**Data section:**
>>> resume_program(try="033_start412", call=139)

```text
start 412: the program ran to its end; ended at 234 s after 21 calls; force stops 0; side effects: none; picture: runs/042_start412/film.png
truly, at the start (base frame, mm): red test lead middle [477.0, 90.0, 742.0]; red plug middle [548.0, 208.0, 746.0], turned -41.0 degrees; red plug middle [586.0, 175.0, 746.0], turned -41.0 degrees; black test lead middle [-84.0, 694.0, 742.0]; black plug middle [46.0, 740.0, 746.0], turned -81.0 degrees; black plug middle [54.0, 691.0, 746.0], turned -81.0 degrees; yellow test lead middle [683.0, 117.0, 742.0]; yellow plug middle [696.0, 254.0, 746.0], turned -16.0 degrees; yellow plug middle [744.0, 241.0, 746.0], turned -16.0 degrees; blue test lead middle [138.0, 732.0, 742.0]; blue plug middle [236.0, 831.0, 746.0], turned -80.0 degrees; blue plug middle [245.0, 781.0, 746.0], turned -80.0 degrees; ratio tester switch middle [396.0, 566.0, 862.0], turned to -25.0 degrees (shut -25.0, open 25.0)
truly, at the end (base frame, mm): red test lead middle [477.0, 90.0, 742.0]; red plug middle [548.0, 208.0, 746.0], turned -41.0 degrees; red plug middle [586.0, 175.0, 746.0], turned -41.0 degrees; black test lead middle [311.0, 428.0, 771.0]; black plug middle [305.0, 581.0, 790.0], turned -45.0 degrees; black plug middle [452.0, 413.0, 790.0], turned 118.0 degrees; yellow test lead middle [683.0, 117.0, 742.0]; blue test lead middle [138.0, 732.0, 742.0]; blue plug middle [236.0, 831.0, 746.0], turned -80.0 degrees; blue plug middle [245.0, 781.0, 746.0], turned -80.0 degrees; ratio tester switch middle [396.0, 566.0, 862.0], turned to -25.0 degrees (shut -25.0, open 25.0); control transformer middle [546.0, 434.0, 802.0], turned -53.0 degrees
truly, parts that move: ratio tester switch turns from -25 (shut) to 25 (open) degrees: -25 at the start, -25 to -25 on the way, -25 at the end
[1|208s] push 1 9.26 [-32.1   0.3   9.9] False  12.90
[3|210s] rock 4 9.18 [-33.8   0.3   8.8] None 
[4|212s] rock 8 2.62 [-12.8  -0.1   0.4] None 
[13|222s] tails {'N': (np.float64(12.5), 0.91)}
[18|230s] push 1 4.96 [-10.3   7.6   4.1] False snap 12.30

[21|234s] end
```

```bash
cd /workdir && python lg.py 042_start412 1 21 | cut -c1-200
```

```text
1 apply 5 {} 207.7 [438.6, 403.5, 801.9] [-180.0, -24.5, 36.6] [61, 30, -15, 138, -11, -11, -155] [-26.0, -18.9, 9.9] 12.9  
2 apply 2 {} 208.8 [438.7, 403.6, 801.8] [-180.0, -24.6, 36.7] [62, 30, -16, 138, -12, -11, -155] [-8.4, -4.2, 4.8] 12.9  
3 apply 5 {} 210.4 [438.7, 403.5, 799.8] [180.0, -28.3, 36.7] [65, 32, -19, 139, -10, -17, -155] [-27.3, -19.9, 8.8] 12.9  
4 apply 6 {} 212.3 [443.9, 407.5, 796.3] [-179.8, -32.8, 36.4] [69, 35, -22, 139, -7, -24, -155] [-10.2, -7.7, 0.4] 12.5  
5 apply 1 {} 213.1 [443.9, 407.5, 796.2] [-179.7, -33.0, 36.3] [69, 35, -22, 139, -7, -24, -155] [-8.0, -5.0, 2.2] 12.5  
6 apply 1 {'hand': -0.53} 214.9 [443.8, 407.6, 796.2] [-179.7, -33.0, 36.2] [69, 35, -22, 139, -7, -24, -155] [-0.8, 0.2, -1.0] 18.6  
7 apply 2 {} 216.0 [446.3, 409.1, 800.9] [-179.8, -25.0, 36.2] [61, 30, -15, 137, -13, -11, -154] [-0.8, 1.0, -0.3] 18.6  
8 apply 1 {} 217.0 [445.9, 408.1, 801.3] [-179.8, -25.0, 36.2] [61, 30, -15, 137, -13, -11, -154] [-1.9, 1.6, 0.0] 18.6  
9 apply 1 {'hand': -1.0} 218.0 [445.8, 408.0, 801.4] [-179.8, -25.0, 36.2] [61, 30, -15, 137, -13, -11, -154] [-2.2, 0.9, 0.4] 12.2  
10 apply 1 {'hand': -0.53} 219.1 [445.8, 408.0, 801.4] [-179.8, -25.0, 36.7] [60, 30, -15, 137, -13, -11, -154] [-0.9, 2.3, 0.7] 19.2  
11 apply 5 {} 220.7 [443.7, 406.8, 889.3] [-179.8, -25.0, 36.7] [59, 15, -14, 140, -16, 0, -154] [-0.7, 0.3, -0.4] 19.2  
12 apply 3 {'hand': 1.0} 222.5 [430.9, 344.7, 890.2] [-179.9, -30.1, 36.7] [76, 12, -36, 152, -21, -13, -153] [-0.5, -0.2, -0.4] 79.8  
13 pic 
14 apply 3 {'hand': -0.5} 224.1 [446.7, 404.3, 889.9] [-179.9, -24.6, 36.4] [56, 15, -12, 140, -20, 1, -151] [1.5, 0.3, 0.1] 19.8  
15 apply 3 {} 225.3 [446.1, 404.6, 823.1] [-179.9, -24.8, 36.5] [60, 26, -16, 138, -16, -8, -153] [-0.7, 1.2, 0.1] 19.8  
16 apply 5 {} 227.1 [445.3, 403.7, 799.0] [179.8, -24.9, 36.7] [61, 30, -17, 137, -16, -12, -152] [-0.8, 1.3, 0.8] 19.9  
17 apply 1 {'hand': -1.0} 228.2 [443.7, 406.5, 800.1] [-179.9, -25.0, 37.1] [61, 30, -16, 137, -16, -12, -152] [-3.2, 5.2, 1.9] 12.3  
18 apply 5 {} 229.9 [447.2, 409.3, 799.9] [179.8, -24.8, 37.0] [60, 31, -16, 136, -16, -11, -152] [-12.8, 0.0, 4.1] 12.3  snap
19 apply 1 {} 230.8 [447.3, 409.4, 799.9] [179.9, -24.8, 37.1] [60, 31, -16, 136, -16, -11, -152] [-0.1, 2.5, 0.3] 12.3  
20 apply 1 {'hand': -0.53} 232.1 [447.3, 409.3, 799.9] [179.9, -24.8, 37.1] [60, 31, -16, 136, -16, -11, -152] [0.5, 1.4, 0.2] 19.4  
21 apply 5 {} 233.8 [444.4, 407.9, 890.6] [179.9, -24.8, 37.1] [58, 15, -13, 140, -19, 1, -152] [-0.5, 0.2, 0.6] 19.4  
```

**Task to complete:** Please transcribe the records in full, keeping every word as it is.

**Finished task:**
>>> resume_program(try="033_start412", call=139)

```text
start 412: the program ran to its end; ended at 234 s after 21 calls; force stops 0; side effects: none; picture: runs/042_start412/film.png
truly, at the start (base frame, mm): red test lead middle [477.0, 90.0, 742.0]; red plug middle [548.0, 208.0, 746.0], turned -41.0 degrees; red plug middle [586.0, 175.0, 746.0], turned -41.0 degrees; black test lead middle [-84.0, 694.0, 742.0]; black plug middle [46.0, 740.0, 746.0], turned -81.0 degrees; black plug middle [54.0, 691.0, 746.0], turned -81.0 degrees; yellow test lead middle [683.0, 117.0, 742.0]; yellow plug middle [696.0, 254.0, 746.0], turned -16.0 degrees; yellow plug middle [744.0, 241.0, 746.0], turned -16.0 degrees; blue test lead middle [138.0, 732.0, 742.0]; blue plug middle [236.0, 831.0, 746.0], turned -80.0 degrees; blue plug middle [245.0, 781.0, 746.0], turned -80.0 degrees; ratio tester switch middle [396.0, 566.0, 862.0], turned to -25.0 degrees (shut -25.0, open 25.0)
truly, at the end (base frame, mm): red test lead middle [477.0, 90.0, 742.0]; red plug middle [548.0, 208.0, 746.0], turned -41.0 degrees; red plug middle [586.0, 175.0, 746.0], turned -41.0 degrees; black test lead middle [311.0, 428.0, 771.0]; black plug middle [305.0, 581.0, 790.0], turned -45.0 degrees; black plug middle [452.0, 413.0, 790.0], turned 118.0 degrees; yellow test lead middle [683.0, 117.0, 742.0]; blue test lead middle [138.0, 732.0, 742.0]; blue plug middle [236.0, 831.0, 746.0], turned -80.0 degrees; blue plug middle [245.0, 781.0, 746.0], turned -80.0 degrees; ratio tester switch middle [396.0, 566.0, 862.0], turned to -25.0 degrees (shut -25.0, open 25.0); control transformer middle [546.0, 434.0, 802.0], turned -53.0 degrees
truly, parts that move: ratio tester switch turns from -25 (shut) to 25 (open) degrees: -25 at the start, -25 to -25 on the way, -25 at the end
[1|208s] push 1 9.26 [-32.1   0.3   9.9] False  12.90
[3|210s] rock 4 9.18 [-33.8   0.3   8.8] None 
[4|212s] rock 8 2.62 [-12.8  -0.1   0.4] None 
[13|222s] tails {'N': (np.float64(12.5), 0.91)}
[18|230s] push 1 4.96 [-10.3   7.6   4.1] False snap 12.30

[21|234s] end
```

```bash
cd /workdir && python lg.py 042_start412 1 21 | cut -c1-200
```

```text
1 apply 5 {} 207.7 [438.6, 403.5, 801.9] [-180.0, -24.5, 36.6] [61, 30, -15, 138, -11, -11, -155] [-26.0, -18.9, 9.9] 12.9  
2 apply 2 {} 208.8 [438.7, 403.6, 801.8] [-180.0, -24.6, 36.7] [62, 30, -16, 138, -12, -11, -155] [-8.4, -4.2, 4.8] 12.9  
3 apply 5 {} 210.4 [438.7, 403.5, 799.8] [180.0, -28.3, 36.7] [65, 32, -19, 139, -10, -17, -155] [-27.3, -19.9, 8.8] 12.9  
4 apply 6 {} 212.3 [443.9, 407.5, 796.3] [-179.8, -32.8, 36.4] [69, 35, -22, 139, -7, -24, -155] [-10.2, -7.7, 0.4] 12.5  
5 apply 1 {} 213.1 [443.9, 407.5, 796.2] [-179.7, -33.0, 36.3] [69, 35, -22, 139, -7, -24, -155] [-8.0, -5.0, 2.2] 12.5  
6 apply 1 {'hand': -0.53} 214.9 [443.8, 407.6, 796.2] [-179.7, -33.0, 36.2] [69, 35, -22, 139, -7, -24, -155] [-0.8, 0.2, -1.0] 18.6  
7 apply 2 {} 216.0 [446.3, 409.1, 800.9] [-179.8, -25.0, 36.2] [61, 30, -15, 137, -13, -11, -154] [-0.8, 1.0, -0.3] 18.6  
8 apply 1 {} 217.0 [445.9, 408.1, 801.3] [-179.8, -25.0, 36.2] [61, 30, -15, 137, -13, -11, -154] [-1.9, 1.6, 0.0] 18.6  
9 apply 1 {'hand': -1.0} 218.0 [445.8, 408.0, 801.4] [-179.8, -25.0, 36.2] [61, 30, -15, 137, -13, -11, -154] [-2.2, 0.9, 0.4] 12.2  
10 apply 1 {'hand': -0.53} 219.1 [445.8, 408.0, 801.4] [-179.8, -25.0, 36.7] [60, 30, -15, 137, -13, -11, -154] [-0.9, 2.3, 0.7] 19.2  
11 apply 5 {} 220.7 [443.7, 406.8, 889.3] [-179.8, -25.0, 36.7] [59, 15, -14, 140, -16, 0, -154] [-0.7, 0.3, -0.4] 19.2  
12 apply 3 {'hand': 1.0} 222.5 [430.9, 344.7, 890.2] [-179.9, -30.1, 36.7] [76, 12, -36, 152, -21, -13, -153] [-0.5, -0.2, -0.4] 79.8  
13 pic 
14 apply 3 {'hand': -0.5} 224.1 [446.7, 404.3, 889.9] [-179.9, -24.6, 36.4] [56, 15, -12, 140, -20, 1, -151] [1.5, 0.3, 0.1] 19.8  
15 apply 3 {} 225.3 [446.1, 404.6, 823.1] [-179.9, -24.8, 36.5] [60, 26, -16, 138, -16, -8, -153] [-0.7, 1.2, 0.1] 19.8  
16 apply 5 {} 227.1 [445.3, 403.7, 799.0] [179.8, -24.9, 36.7] [61, 30, -17, 137, -16, -12, -152] [-0.8, 1.3, 0.8] 19.9  
17 apply 1 {'hand': -1.0} 228.2 [443.7, 406.5, 800.1] [-179.9, -25.0, 37.1] [61, 30, -16, 137, -16, -12, -152] [-3.2, 5.2, 1.9] 12.3  
18 apply 5 {} 229.9 [447.2, 409.3, 799.9] [179.8, -24.8, 37.0] [60, 31, -16, 136, -16, -11, -152] [-12.8, 0.0, 4.1] 12.3  snap
19 apply 1 {} 230.8 [447.3, 409.4, 799.9] [179.9, -24.8, 37.1] [60, 31, -16, 136, -16, -11, -152] [-0.1, 2.5, 0.3] 12.3  
20 apply 1 {'hand': -0.53} 232.1 [447.3, 409.3, 799.9] [179.9, -24.8, 37.1] [60, 31, -16, 136, -16, -11, -152] [0.5, 1.4, 0.2] 19.4  
21 apply 5 {} 233.8 [444.4, 407.9, 890.6] [179.9, -24.8, 37.1] [58, 15, -13, 140, -19, 1, -152] [-0.5, 0.2, 0.6] 19.4  
```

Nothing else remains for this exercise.